Last week I received my Shetland Wool Week Annual 2016 through the post. I had been anticipating its arrival ever since I ordered it. Shetland Wool Week is one of the knitting events I am dreaming of attending. But for now the Annual will have to do!
Leaving through it for the first time the amazing photos stood out immediately. They show places on Shetland and if they do one thing, it is making you want to go there.
However, the Annual has more to offer than pretty pictures. It includes 10 patterns for hats, a shawl, leg warmers, a cardigan and display a variety of Shetland knitting techniques often with a modern twist. I think my favourites are Donna Smith’s Sanik Shawl and Marian B. Leslie’s Sleeveless Spencer.
The patterns are well written and include charts for colour work that are easy to follow. However, what I personally like best are the little interview with each designer that precede the patterns. I think it is a great idea to get to know the designers a little and include questions on when they learned to knit as well as questions about their design process. It is really interesting to find out when designers learned to knit and who taught them. It seems that most of them learned to knit as children. Which I find really interesting as someone who learned knitting in their twenties.
Besides knitting patterns, you can also find a number of essays in the book. As someone who is interested in different knitting techniques, I really enjoyed reading Donna Smith’s essay ‘The Maakin Belt’. It explains the use of knitting belts. A tool that has been used by knitters in Shetland for generations. It is used with DPNs and allows knitters to knit faster, really important if your income is derived from knitting.

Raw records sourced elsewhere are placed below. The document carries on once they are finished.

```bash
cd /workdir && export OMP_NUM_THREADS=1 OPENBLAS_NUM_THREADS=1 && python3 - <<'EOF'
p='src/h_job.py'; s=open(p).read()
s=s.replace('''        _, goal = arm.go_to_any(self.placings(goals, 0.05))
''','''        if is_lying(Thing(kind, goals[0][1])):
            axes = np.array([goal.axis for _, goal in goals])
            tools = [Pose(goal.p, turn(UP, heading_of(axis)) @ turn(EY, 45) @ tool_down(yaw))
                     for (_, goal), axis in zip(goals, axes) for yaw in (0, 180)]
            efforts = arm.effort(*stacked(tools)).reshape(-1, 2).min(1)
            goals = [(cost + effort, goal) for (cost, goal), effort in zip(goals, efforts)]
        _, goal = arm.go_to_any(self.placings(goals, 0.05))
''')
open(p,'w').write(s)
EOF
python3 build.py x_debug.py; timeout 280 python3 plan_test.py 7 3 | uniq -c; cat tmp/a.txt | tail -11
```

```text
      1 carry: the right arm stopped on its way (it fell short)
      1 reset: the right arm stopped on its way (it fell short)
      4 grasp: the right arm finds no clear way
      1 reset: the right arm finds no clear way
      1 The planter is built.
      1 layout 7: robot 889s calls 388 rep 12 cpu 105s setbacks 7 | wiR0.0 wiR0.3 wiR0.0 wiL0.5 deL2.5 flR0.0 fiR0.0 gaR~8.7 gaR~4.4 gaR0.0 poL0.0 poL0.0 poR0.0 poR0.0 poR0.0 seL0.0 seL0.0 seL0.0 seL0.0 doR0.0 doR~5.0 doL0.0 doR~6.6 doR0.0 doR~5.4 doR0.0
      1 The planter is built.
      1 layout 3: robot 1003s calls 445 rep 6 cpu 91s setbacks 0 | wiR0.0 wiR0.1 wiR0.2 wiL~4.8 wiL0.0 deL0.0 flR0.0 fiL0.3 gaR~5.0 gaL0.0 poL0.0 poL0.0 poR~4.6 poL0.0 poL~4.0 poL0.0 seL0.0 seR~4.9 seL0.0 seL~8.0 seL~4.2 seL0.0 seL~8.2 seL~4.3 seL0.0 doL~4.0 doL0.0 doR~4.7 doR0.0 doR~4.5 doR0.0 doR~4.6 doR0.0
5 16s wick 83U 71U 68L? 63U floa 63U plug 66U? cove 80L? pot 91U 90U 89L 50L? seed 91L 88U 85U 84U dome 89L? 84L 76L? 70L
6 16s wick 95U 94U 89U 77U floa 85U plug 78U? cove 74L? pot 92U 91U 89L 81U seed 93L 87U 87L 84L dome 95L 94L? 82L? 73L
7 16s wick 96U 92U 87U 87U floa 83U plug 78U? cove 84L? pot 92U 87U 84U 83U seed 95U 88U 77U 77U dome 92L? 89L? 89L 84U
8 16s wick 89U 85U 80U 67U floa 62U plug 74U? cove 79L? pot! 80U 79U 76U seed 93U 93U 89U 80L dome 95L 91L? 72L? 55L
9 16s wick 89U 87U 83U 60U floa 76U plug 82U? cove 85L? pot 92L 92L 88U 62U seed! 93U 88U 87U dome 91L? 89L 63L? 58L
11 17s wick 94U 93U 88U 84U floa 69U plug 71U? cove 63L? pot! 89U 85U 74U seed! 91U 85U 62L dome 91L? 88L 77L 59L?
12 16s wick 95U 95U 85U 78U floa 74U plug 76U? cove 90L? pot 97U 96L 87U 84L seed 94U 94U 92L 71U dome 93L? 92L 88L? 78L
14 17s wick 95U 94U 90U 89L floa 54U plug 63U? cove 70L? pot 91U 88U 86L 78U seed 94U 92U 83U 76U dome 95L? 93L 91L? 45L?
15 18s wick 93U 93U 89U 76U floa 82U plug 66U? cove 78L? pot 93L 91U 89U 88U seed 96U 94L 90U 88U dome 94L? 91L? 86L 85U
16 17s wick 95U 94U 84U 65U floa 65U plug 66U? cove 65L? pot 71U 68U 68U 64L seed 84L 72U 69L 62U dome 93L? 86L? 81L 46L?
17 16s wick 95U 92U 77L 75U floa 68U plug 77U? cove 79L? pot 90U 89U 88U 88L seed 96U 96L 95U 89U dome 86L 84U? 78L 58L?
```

I had heard of knitting belts before but never really understood what they were for or why they were used. Donna Smith explains it really well and has made me want to try it. I am curious if it also works for continental knitting. Does anyone know?
The other essay I found really interesting was written by Roslyn Chapman and is entitled ‘Truck and Barter: Knitting for Nothing but Goods’. She investigates the system of payment, in some place used as late as the 1930s, of paying knitters with goods rather than cash.
First, of all the article really made me think about what it means to live off your knitting. I knit and design because I enjoy it. Yes, I am trying to make a little money form it but I am in no way dependent on. This was completely different for the people on Shetland and did for a while result in an unfair power of shopkeepers over knitters. Even though Roslyn discusses historical events I believe that similar situations of dependency and uneven distribution exist today which is why, for me at least, this is a very relevant article which also displays how, through advocating and spreading knowledge, these things can be changed, however slow this process might be.
The annual finishes off with a review of Shetland Textile Books and I have to admit I am very tempted by a few of them including ‘The Book of Haps‘ by Kate Davies Design.
Overall, I thought the Annual is very well done and has a great selection of patterns and essays. I good read that I am sure I will pick up again for inspiration and dreaming about Shetland.